Turbo-test for Chemical Accelerators - New Catalysts Create Energy Options

(f.l.t.r.) Dr. rer. nat. Dirk Demuth, Prof. Dr. rer. nat. Ferdi Schüth, Dr. rer. nat. Wolfram Stichert

Prof. Dr. rer. nat. Ferdi Schüth (Spokesperson)*
Dr. rer. nat. Dirk Demuth
Dr. rer. nat. Wolfram Stichert

*Max-Planck-Institut für Kohlenforschung,
Mülheim an der Ruhr
hte Aktiengesellschaft, Heidelberg

Catalysts are what get chemical reactions going. They help remove harmful pollutants from exhaust gases, extract basic materials for dyes and drugs as efficiently as possible or produce plastics out of plant materials instead of petroleum. In doing so, they make an important contribution to climate protection and to saving energy and resources. Yet how can the best catalyst be found fast and cost efficiently?

Prof. Dr. Ferdi Schüth, Dr. Dirk Demuth and Dr. Wolfram Stichert show how to test a variety of different materials simultaneously for their suitability as catalysts – and to identify the most effective reaction accelerator reliably. Ferdi Schüth is a scientific member and Director of the Max Planck Institute for Coal Research. He is also one of the founders of the company hte AG in Heidelberg where he also serves on the Supervisory Board. Dirk Demuth is a co-founder of the company and is CEO/COO and chairman of the Board of Directors. Wolfram Stichert is a co-founder of hte AG and has served as CFO since 2003.

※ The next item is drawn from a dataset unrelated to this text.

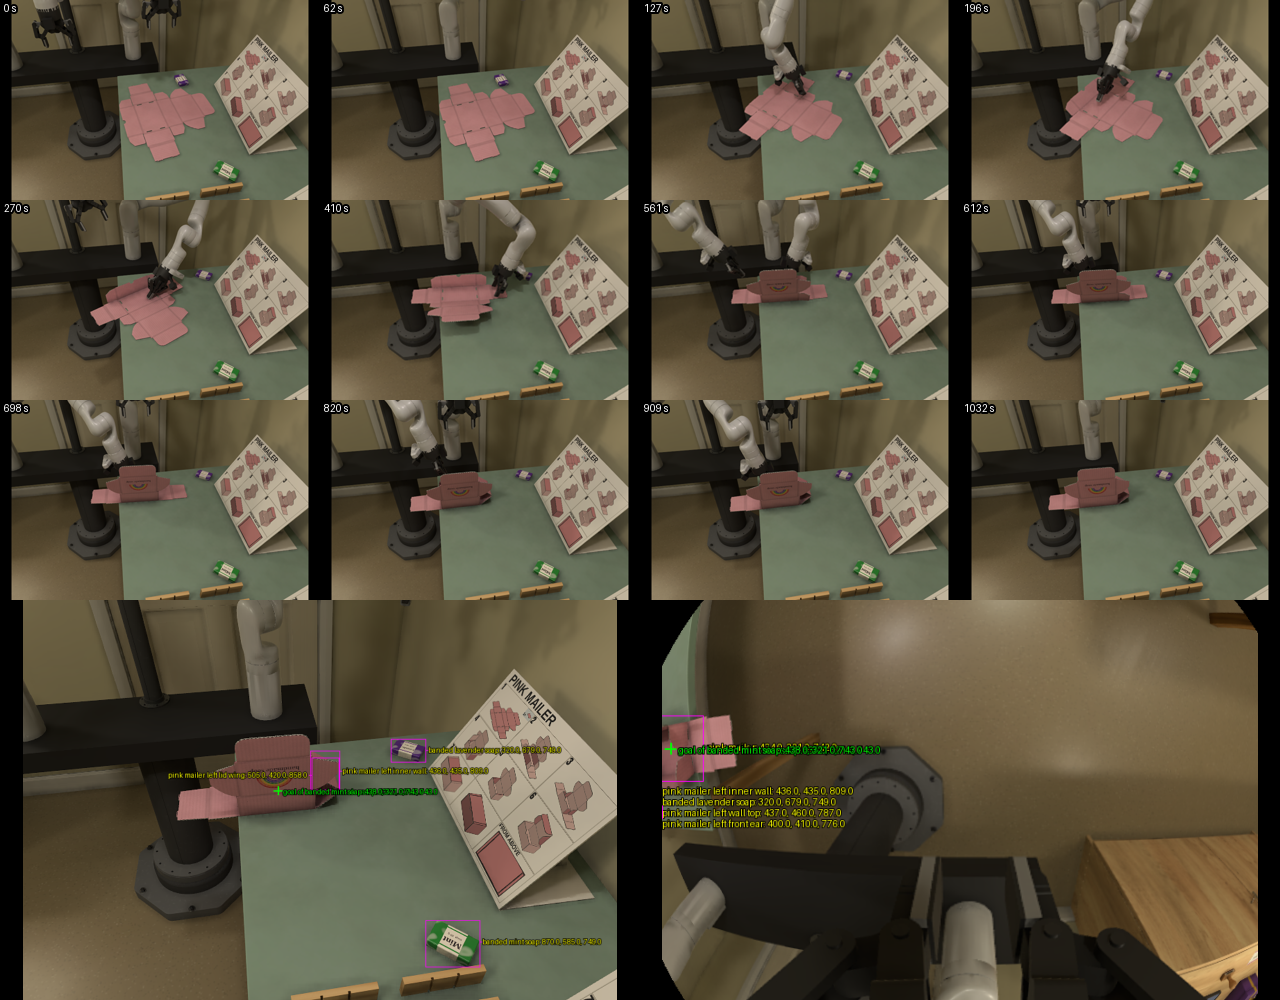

At the heart of the system developed by the three nominees is the parallel reactor technology. It combines several dozen individual tubes in which the reaction medium flows over different potential catalysts simultaneously. In this way, numerous experiments can be run at the same time which in the past had to be carried out as time-consuming single experiments. New catalysts, for example for cleaner combustion processes, can be found up to 100 times faster using this process. To realize the effective testing system, Schüth, Demuth, and Stichert also had to develop innovative and fast analysis technologies. Among other things, they used methods derived from artificial intelligence. Software specially adapted for the high throughout experimentation process which records and analyzes the data is also an important part of the development.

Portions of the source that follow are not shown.